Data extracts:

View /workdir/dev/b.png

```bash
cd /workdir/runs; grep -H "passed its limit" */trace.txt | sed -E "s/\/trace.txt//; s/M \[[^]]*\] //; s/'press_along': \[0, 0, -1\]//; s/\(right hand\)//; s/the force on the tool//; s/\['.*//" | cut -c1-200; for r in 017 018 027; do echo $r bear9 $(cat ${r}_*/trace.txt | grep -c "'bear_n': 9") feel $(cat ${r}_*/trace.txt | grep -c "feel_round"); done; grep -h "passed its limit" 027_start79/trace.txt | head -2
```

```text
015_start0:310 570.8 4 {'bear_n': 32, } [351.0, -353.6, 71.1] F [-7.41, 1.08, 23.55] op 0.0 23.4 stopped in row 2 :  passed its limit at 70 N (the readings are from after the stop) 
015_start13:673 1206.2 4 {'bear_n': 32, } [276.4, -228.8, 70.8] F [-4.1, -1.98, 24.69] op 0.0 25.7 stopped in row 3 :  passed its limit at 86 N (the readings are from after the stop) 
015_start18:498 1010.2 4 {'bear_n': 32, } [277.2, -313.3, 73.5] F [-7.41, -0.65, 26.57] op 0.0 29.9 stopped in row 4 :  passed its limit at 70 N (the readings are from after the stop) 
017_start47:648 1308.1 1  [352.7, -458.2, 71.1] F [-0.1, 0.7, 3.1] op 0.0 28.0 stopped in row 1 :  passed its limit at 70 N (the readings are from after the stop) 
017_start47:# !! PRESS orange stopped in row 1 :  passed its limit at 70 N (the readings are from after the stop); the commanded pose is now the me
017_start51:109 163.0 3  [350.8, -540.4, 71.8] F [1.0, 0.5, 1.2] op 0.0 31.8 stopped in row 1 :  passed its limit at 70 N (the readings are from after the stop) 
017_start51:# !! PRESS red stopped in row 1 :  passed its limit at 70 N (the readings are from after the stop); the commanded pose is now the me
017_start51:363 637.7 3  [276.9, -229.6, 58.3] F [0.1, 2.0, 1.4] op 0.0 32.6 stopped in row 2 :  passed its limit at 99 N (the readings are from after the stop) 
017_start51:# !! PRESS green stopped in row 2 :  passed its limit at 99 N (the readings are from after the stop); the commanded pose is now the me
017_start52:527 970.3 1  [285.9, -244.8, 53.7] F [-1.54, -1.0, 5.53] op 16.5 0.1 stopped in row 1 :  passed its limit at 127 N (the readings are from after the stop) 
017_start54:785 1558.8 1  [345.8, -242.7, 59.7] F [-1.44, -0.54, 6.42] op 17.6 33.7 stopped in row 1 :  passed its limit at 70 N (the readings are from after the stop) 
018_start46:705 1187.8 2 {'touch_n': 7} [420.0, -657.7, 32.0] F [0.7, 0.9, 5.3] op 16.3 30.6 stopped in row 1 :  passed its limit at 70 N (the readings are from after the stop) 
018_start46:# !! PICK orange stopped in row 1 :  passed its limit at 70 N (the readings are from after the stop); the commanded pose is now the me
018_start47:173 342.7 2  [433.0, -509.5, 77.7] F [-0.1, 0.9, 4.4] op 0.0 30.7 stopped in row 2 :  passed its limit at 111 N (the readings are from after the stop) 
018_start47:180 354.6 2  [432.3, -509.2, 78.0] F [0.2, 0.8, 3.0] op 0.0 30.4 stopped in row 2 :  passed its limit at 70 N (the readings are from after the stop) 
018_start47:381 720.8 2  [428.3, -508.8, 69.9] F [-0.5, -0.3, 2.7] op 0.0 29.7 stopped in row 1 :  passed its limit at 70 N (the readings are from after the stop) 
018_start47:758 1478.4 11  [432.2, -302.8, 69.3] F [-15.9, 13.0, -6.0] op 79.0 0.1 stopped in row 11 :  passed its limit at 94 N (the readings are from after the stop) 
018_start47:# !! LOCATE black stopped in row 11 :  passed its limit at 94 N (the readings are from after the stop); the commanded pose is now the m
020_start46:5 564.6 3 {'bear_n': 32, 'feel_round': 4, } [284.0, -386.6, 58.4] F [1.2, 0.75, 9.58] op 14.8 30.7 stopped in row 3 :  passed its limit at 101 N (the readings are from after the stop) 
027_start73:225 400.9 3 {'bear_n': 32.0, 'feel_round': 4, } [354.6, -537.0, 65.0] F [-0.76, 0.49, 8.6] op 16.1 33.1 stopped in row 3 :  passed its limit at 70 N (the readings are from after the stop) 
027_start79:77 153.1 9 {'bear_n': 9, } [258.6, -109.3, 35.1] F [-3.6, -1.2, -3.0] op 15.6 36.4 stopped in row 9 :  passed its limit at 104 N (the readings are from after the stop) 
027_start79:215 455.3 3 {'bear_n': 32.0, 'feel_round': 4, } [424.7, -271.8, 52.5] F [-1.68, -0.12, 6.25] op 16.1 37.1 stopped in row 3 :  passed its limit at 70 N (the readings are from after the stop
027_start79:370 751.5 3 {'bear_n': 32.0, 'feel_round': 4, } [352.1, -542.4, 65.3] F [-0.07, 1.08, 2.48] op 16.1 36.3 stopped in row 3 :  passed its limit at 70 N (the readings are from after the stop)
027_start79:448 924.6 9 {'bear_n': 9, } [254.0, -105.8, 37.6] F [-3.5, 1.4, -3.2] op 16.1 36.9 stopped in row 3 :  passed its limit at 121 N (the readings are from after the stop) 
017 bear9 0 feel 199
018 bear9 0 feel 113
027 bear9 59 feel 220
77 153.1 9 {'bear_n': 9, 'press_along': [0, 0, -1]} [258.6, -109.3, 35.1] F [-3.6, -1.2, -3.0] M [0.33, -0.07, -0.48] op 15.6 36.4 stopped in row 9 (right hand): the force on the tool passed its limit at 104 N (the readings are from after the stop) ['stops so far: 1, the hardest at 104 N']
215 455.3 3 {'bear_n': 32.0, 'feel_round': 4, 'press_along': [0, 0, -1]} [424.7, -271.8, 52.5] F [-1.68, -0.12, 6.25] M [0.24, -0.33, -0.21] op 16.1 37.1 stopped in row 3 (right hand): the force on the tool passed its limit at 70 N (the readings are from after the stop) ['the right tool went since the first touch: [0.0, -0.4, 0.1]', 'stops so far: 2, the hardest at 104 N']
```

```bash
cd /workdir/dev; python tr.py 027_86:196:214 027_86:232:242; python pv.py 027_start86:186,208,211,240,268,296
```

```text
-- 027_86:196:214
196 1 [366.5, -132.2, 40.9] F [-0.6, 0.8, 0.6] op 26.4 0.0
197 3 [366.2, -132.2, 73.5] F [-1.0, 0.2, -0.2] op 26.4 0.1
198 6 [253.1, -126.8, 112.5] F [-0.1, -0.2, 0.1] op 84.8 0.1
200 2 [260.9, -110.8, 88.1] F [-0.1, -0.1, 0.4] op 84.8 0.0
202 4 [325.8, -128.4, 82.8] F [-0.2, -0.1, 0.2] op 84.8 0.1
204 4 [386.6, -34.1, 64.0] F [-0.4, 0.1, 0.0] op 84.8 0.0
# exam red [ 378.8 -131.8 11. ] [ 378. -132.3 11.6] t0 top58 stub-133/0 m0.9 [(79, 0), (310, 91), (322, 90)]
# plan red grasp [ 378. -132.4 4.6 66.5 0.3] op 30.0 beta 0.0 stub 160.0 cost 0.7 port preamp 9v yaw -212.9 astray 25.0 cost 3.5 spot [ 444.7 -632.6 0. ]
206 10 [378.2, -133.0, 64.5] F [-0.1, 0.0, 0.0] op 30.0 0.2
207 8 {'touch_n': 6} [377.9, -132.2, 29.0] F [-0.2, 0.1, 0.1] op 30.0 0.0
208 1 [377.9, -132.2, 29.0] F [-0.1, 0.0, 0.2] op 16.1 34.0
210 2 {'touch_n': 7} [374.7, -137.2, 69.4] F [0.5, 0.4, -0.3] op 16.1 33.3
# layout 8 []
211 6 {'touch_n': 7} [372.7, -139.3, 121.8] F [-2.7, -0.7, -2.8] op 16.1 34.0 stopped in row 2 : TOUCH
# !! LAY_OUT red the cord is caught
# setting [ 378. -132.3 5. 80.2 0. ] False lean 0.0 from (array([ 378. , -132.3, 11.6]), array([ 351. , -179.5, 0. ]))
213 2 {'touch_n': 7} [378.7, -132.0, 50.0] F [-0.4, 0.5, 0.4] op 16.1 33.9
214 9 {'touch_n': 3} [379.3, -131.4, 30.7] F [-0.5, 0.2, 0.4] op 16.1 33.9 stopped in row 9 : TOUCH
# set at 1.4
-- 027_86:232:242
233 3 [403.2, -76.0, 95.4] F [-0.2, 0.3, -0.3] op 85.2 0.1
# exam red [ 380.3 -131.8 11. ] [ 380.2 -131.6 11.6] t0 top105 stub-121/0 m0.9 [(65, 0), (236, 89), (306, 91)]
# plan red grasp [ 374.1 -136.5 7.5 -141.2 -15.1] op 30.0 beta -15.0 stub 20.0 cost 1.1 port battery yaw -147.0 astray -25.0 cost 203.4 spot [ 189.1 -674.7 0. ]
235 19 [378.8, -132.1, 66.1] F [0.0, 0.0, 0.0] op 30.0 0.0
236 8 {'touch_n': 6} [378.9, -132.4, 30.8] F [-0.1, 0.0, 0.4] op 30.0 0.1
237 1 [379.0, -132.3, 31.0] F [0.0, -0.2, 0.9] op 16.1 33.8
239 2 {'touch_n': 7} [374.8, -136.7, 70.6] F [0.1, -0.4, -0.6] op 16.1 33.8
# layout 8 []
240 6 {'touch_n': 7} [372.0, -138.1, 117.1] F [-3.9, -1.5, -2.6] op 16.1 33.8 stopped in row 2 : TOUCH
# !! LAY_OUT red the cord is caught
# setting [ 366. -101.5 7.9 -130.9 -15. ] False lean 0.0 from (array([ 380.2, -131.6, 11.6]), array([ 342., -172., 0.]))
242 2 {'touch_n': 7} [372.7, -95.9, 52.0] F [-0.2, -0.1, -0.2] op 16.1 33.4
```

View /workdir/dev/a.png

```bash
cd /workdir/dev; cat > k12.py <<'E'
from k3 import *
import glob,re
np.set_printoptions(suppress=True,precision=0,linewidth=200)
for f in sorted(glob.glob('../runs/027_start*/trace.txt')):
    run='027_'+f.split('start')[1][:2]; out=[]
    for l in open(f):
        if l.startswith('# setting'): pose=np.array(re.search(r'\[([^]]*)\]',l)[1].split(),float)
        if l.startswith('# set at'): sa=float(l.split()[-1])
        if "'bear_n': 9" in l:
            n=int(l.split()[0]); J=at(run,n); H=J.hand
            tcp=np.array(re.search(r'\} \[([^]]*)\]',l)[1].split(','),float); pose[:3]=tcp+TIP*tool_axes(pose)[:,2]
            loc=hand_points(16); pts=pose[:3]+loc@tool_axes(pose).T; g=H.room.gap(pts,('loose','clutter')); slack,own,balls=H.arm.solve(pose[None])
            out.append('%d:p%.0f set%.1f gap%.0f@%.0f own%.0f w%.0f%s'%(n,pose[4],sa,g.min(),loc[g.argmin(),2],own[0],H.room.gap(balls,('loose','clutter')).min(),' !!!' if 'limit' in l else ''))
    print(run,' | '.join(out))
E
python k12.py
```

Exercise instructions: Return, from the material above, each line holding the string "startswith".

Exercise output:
        if l.startswith('# setting'): pose=np.array(re.search(r'\[([^]]*)\]',l)[1].split(),float)
        if l.startswith('# set at'): sa=float(l.split()[-1])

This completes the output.